Von der SED inhaftiert

Aufgewachsen ist er in Wismar, nach einer Lehre als Bäcker und Konditor begann er mit dem Studium der Theologie. Wegen oppositioneller Betätigung, offiziell wegen „mehrfacher staatsfeindlicher Hetze“, verurteilte ihn das DDR-Regime 1973 zu sieben Jahren Freiheitsentzug. Im Urteil ist zu lesen: „Als Mittel seiner subversiven Tätigkeit benutzte er insbesondere seine Befähigung zum Verfassen von Gedichten, von Erzählungen und von anderen Schriften.“

Die zweite deutsche Diktatur hatte seine Qualitäten erkannt. Erschütternde Hafterfahrungen verarbeitete Schacht später in dem Band „Brandenburgische Konzerte“ – ein Buch, das jedem empfohlen sei, der einen verklärend-beschönigenden Blick auf die DDR pflegt.

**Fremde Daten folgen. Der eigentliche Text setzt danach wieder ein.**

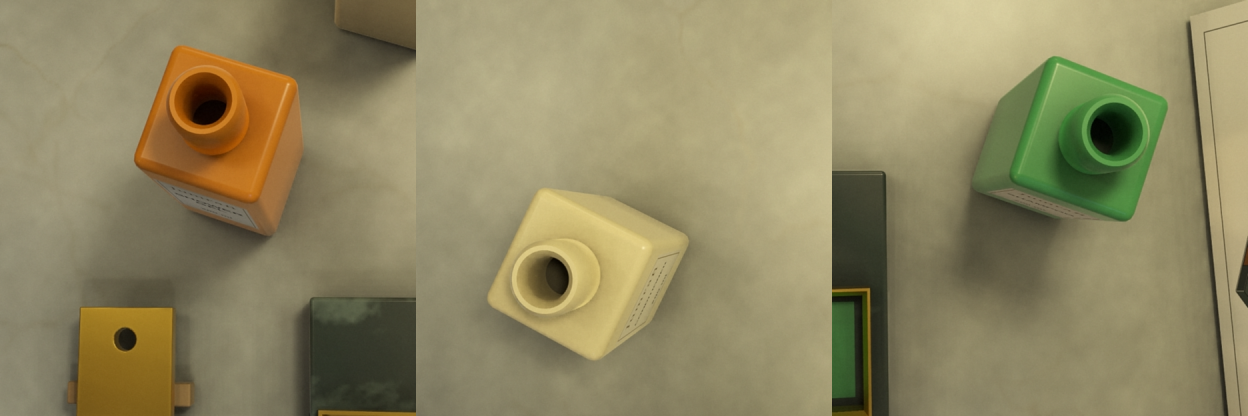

Die Bundesrepublik kaufte ihn 1976 frei. Hier studierte er Philosophie und Politikwissenschaft und war schriftstellerisch und journalistisch tätig, unter anderem als Chefreporter Kultur bei der „Welt am Sonntag“ in Hamburg. Enttäuscht musste er feststellen, wie wenig viele der Westdeutschen ihre Republik und ihre freiheitliche Verfasstheit zu schätzen wussten und wie weit das Anliegen der deutschen Einheit dort ins Hintertreffen geraten war. 1998 siedelte Schacht nach Schweden über, wo er freischaffend als Autor lebte. Auch in der PAZ findet sich eine Reihe seiner Artikel. Im September 2018 ist Ulrich Schacht in seiner Wahlheimat gestorben.

„Normalerweise geht das nicht“

Fragt man im Kreis von Weggefährten, so heißt es beispielsweise vom Schriftsteller Jürgen K. Hultenreich, Schacht sei ein großer Dichter gewesen, mit grandiosem Ausdrucksvermögen und „gesunden politischen Ambitionen“. Hultenreich fügt hinzu: „Ein hochpoetischer Dichter und zugleich ein Intellektueller. Normalerweise geht so etwas nicht zusammen.“

Wortgefechte habe Schacht „mit dem Florett“ ausgetragen, immer habe die Sache im Vordergrund gestanden. Der Dokumentarfilmer Heiner Sylvester betont, Schacht habe Dinge geistig zusammengebracht, auf die andere in dieser Form nicht gekommen wären. Dann seien da feine Bilder gewesen, Lyrik, große intellektuelle Bögen habe er zu spannen gewusst, Philosophie und Naturbeschreibung, die „etwas Ewiges hat“.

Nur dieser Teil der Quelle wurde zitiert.